Kurze Produktlebenszyklen und der ungebrochene Trend zur Individualisierung bringen konventionell aufgebaute Montage- und Produktionsmaschinen zunehmend an ihre Grenzen. Neue Verpackungsformen und -materialien verschärfen die Situation. Das mittelhessische Unternehmen Wolf hat nun anhand einer neuen Maschine aufgezeigt, wie Verpackungen mit Hilfe von B&R besonders sanft und flexibel transportiert werden können.
„Die großen Handelsketten und globalen Player in der Verpackungsindustrie haben es sich zum Ziel gesetzt, innerhalb der nächsten Jahre auf umweltverträgliche Verpackungen umzustellen“, sagt Markus Schmachtel, Leiter der Konstruktions- und Engineering-Abteilung bei der Wolf Verpackungsmaschinen GmbH. Mehr als 3.000 Abfüll- und Verpackungsmaschinen hat das Unternehmen seit der Firmengründung im Jahr 1988 ausgeliefert und sich insbesondere in der Lebensmittelbranche einen Namen gemacht. Genauso lange ist Schmachtel bereits in Sachen Verpackungstechnik unterwegs und hat schon viele Umbrüche in dieser Branche erlebt. „Generell versucht ein Konstrukteur neue Anforderungen über entsprechende Mechanik zu lösen. Doch die vermehrt aufkommenden Verpackungsformen und -materialien erfordern Transportlösungen, die deutlich flexibler und produktschonender sind, als die bisher meist verwendeten rein mechanischen Kettensysteme.“
Wolf hat eine Vertikalschlauchbeutelmaschine auf den Markt gebracht, die für alle gängigen Beutelformen geeignet ist und bei der sich der Umbauaufwand in Grenzen hält. Die Maschine kann für verbreitete Flach- oder Seitenfaltbodenbeutel genauso verwendet werden, wie für Standbodenbeutel mit Kantensiegelung. Bei der angekoppelten Kopfverschließmaschine (KVM) wurde der Produkttransport mit Hilfe von verbundenen Mitnahmeketten realisiert. Die Mitnahmeketten bilden dabei Fächer für die Aufnahme der Beutel. Die Beutel werden bei diesem Konzept zusammen mit der kompletten Transportmechanik mit jedem Takt synchron zur Schlauchbeutelmaschine stehend weitergeschoben. Dabei gleitet der Beutelboden über das Bodenblech des Transportsystemunterbaus.

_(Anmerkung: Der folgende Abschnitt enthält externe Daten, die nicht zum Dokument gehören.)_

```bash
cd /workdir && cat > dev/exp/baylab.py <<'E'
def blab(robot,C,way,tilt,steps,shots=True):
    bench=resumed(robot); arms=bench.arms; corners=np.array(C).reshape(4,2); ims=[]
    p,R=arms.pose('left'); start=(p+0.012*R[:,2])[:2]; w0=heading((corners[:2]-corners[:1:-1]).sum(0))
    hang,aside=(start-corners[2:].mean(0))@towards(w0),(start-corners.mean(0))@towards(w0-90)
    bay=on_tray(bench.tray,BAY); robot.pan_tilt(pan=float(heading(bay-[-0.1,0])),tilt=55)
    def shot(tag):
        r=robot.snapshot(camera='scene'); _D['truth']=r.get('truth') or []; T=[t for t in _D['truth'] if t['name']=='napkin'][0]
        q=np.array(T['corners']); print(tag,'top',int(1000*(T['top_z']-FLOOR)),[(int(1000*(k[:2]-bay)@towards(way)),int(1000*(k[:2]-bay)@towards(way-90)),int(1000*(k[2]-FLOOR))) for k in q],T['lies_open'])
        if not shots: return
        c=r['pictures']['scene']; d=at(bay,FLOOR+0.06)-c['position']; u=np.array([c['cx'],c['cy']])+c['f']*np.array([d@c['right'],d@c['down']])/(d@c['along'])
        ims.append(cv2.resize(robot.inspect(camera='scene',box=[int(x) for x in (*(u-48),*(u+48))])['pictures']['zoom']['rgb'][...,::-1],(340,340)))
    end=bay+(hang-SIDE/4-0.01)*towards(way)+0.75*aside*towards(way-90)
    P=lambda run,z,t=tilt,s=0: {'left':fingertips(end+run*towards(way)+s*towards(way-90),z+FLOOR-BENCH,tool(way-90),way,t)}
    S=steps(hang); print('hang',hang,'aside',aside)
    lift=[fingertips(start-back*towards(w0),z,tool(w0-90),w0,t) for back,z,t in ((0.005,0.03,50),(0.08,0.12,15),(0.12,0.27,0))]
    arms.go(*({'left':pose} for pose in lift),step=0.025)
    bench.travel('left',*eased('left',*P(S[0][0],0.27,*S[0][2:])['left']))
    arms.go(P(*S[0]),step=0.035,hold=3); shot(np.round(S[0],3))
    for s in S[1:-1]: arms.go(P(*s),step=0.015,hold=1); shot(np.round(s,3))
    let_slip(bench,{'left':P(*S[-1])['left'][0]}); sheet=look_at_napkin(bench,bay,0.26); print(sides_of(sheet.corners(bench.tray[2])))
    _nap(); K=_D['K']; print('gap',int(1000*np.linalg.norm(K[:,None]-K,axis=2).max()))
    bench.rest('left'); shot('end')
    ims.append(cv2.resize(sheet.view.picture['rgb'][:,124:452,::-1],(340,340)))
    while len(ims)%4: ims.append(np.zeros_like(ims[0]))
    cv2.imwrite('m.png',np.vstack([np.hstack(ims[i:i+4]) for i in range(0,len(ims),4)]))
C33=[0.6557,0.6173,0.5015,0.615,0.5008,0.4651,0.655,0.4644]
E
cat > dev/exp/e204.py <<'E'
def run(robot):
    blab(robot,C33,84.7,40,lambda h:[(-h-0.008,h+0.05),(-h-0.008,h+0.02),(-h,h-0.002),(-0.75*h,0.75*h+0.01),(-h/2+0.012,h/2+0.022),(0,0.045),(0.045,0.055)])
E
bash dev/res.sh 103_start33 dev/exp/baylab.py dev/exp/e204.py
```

Schonender Transport sensibler Öko-Verpackungen
Bei Verpackungen aus Papier, wie sie zunehmend aus Vermarktungs- und Umweltschutzgründen in den Regalen zu finden sind, könnte der Boden zum Beispiel bei höheren Transportgeschwindigkeiten zu stark belastet oder sogar die ganze Verpackung verformt werden. Grund dafür sind Querkräfte, die bei höheren Geschwindigkeiten auftreten. Besonders gefährdet ist raues und steifes Papier. „Das Problem der Beutelverformung könnte durch spezielle Beschichtungen der Gleitfläche minimiert werden“, erläutert Schmachtel. „Doch diese Beschichtung unterliegt einem erhöhten Verschleiß bei rauer Folienaußenseite und führt zu unerwünschtem Abrieb an Bauteilen der Maschine. Daher verbannen immer mehr Hersteller die Beschichtungen aus ihren Werkshallen. Ich gehe davon aus, dass unsere Kunden den sicheren, schonenden und gleichzeitig nahezu verschleißfreien Transport ihrer Produkte gern aufnehmen werden.“
Um den aufkommenden Herausforderungen frühzeitig gerecht zu werden, entschieden sich die Verantwortlichen des Maschinenbauers für die Entwicklung einer neuen Kopfverschließmaschine. Dafür wurden verschiedene entkoppelte Transportsysteme bezüglich der Nutzlast, des Handlings der Shuttles und des Supports von Seiten des Lieferanten verglichen. Dabei konnte sich B&R mit seinem Langstator-Linearmotor-System SuperTrak durchsetzen, das speziell für den höheren Leistungsbereich entwickelt wurde.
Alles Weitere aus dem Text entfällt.